第214話 本気の戦い
背後から嫌な気配を感じた私は、《鋼の体》を壁のように展開する。
でも、これはあくまで気休め。
簡単に突破されることを前提としているから、正直あんまり意味はない。
私はジャンプで木の上に逃げると、その直後凄まじい魔力を放つかずちゃんが現れ…
「『鳴草薙』」
私のいた場所にかなり高出力の『鳴草薙』を放った。
…殺す気で来てとは言ったけど、マジで死にかねない技を撃ってくるのか…恐ろしい。
「やっぱり、《鋼の体》は使うだけ無駄だね。大事な時に役に立たないや」
木の上から降りると、まるで薄氷のように容易く叩き割られた《鋼の体》のバリアを見て話す。
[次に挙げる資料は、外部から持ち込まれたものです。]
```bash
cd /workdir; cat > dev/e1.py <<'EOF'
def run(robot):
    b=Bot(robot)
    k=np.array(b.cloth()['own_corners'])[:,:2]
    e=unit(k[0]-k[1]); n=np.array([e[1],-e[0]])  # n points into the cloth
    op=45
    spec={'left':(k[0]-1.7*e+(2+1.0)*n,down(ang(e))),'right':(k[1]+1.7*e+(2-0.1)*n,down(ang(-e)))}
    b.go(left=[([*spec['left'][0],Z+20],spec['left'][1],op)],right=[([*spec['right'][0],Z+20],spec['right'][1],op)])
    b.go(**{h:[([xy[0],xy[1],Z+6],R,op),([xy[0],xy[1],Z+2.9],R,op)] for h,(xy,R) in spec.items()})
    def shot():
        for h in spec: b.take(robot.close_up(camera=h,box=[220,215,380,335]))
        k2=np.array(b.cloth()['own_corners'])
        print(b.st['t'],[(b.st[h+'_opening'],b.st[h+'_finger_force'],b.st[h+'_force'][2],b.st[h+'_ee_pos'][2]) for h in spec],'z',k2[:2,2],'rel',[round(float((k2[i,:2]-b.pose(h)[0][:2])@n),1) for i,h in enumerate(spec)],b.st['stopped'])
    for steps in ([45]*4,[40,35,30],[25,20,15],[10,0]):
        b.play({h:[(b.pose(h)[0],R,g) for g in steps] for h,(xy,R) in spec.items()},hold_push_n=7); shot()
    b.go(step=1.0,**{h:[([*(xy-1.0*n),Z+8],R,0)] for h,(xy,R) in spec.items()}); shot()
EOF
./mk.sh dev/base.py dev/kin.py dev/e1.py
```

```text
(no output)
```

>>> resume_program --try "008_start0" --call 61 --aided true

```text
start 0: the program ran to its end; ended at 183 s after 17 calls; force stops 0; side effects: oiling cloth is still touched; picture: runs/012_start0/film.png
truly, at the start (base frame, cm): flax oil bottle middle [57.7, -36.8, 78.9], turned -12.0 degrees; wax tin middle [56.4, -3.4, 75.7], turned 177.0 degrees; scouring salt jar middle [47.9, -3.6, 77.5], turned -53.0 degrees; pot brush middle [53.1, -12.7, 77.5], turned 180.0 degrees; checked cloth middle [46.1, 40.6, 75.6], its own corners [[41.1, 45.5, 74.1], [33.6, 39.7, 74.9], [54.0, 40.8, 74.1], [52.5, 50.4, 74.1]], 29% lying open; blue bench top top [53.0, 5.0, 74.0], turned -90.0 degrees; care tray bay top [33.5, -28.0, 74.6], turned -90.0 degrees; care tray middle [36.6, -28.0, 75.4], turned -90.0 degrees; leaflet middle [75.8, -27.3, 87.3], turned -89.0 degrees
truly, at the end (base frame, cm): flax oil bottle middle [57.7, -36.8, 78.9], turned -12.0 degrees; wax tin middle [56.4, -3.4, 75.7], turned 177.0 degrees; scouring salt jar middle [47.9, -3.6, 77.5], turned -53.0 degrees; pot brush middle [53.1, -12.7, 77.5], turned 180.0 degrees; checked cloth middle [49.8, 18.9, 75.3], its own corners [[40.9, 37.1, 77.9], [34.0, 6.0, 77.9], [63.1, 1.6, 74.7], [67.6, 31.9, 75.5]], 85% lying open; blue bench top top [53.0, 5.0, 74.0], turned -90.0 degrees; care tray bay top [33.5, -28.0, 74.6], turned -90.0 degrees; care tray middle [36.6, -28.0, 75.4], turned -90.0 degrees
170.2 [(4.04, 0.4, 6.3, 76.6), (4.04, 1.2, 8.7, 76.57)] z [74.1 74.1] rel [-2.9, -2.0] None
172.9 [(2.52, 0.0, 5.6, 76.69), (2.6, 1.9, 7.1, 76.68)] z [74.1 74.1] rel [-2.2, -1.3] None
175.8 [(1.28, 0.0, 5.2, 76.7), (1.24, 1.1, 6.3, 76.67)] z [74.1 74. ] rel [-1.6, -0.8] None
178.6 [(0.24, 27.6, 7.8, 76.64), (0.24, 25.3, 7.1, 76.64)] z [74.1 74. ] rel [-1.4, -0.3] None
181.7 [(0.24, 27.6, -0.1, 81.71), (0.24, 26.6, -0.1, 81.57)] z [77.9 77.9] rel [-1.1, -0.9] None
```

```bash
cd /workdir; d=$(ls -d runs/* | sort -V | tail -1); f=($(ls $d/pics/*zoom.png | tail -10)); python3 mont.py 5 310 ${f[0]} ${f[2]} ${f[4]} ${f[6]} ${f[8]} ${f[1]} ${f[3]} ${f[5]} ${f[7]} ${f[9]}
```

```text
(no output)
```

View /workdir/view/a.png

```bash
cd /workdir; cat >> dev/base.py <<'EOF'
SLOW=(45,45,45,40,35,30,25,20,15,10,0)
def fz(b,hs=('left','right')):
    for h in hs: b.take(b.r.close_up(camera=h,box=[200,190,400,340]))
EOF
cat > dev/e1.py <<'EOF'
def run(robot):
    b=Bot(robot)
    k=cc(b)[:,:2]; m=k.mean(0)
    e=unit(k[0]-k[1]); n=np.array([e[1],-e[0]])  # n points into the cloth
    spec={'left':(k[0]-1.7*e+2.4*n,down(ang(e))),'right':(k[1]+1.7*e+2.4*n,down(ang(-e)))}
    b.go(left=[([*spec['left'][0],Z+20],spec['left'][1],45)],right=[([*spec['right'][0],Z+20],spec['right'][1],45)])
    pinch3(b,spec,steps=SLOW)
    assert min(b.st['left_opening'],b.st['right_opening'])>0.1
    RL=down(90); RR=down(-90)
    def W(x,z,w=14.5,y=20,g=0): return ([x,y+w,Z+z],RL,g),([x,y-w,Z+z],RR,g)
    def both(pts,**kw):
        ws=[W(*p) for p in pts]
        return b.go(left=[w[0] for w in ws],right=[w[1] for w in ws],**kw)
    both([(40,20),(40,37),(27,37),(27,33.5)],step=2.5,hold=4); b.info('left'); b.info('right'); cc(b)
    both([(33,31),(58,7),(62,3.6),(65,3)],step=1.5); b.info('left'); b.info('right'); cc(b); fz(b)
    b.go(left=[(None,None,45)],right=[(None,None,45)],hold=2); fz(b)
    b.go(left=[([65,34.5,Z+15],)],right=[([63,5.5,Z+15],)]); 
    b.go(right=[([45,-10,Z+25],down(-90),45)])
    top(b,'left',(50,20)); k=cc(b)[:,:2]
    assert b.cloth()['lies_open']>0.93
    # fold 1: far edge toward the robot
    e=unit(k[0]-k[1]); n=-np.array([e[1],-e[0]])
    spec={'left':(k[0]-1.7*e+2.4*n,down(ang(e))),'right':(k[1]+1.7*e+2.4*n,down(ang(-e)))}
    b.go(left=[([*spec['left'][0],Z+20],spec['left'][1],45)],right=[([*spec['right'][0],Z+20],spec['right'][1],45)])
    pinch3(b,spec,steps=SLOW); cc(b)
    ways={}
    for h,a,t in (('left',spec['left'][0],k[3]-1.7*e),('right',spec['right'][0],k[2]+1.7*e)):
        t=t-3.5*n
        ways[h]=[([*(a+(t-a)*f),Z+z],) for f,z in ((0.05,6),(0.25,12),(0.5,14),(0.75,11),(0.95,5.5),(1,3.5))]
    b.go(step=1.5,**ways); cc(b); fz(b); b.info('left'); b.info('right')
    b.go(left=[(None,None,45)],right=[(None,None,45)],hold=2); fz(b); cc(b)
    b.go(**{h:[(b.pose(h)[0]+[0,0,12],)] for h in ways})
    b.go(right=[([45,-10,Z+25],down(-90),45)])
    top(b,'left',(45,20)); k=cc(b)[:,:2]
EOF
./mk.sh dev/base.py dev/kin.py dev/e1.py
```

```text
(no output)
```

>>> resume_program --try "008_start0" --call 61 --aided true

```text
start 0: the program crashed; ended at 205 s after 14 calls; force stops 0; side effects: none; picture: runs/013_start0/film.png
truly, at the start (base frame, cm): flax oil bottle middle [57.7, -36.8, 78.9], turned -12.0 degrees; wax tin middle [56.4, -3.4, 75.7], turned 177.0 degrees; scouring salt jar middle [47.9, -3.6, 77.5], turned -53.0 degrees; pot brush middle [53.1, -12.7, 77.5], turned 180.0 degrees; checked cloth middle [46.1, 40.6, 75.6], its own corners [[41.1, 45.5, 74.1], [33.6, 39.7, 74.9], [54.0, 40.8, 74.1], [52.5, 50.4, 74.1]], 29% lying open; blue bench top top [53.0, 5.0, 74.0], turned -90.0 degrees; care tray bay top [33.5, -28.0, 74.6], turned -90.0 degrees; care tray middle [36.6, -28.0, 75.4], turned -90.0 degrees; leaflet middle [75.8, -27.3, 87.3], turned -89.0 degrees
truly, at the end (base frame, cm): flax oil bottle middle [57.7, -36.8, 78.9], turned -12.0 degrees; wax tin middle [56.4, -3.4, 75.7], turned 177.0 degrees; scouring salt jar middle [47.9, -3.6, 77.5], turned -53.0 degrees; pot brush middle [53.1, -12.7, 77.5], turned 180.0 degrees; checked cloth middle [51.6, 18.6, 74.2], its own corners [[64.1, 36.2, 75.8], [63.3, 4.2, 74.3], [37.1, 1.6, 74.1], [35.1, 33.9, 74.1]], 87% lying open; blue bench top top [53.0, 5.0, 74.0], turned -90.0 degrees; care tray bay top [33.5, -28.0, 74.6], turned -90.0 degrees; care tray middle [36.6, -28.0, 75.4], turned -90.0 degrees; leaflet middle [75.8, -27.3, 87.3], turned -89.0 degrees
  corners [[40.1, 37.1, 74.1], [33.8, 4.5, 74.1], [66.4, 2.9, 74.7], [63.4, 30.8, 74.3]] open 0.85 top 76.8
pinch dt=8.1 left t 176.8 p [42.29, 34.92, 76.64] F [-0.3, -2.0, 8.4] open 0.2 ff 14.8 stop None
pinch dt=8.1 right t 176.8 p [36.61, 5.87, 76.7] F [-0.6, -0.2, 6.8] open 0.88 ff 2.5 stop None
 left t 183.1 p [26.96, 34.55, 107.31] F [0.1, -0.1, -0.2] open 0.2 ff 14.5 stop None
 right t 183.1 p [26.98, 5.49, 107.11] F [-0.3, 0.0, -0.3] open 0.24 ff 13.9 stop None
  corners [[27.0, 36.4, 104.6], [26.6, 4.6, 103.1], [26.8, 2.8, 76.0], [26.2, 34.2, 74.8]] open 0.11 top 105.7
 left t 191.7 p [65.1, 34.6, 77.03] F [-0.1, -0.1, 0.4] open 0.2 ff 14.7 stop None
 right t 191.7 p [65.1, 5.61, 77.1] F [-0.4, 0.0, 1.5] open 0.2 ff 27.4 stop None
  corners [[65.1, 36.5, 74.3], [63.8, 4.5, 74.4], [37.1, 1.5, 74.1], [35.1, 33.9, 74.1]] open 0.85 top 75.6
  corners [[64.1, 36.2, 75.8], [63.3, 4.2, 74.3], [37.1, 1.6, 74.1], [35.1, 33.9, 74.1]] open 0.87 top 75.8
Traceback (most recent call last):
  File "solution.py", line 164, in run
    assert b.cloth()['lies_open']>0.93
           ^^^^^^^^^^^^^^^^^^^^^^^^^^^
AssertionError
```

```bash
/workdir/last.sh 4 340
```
かずちゃんに言ったつもりだったけど、集中しているからか無視されてしまう。
そして、私に斬りかかろうとして…私が拳に纏わせている魔力を見て後ろに下がった。
「当たれば大ダメージ…下手に近付くと手痛い反撃を喰らいますね」
「それを言ったら私もそうだよ。自分の間合いまでどうやって入るのが本当に大変なんだよね」
今私達は距離を置いて睨み合っている。
この状況で不利なのは私だ。
私がかずちゃんに勝つためには、かずちゃんが刀を使えない超至近距離のインファイトを仕掛けないと行けないんだけど…かずちゃんの懐に潜り込むまでが大変。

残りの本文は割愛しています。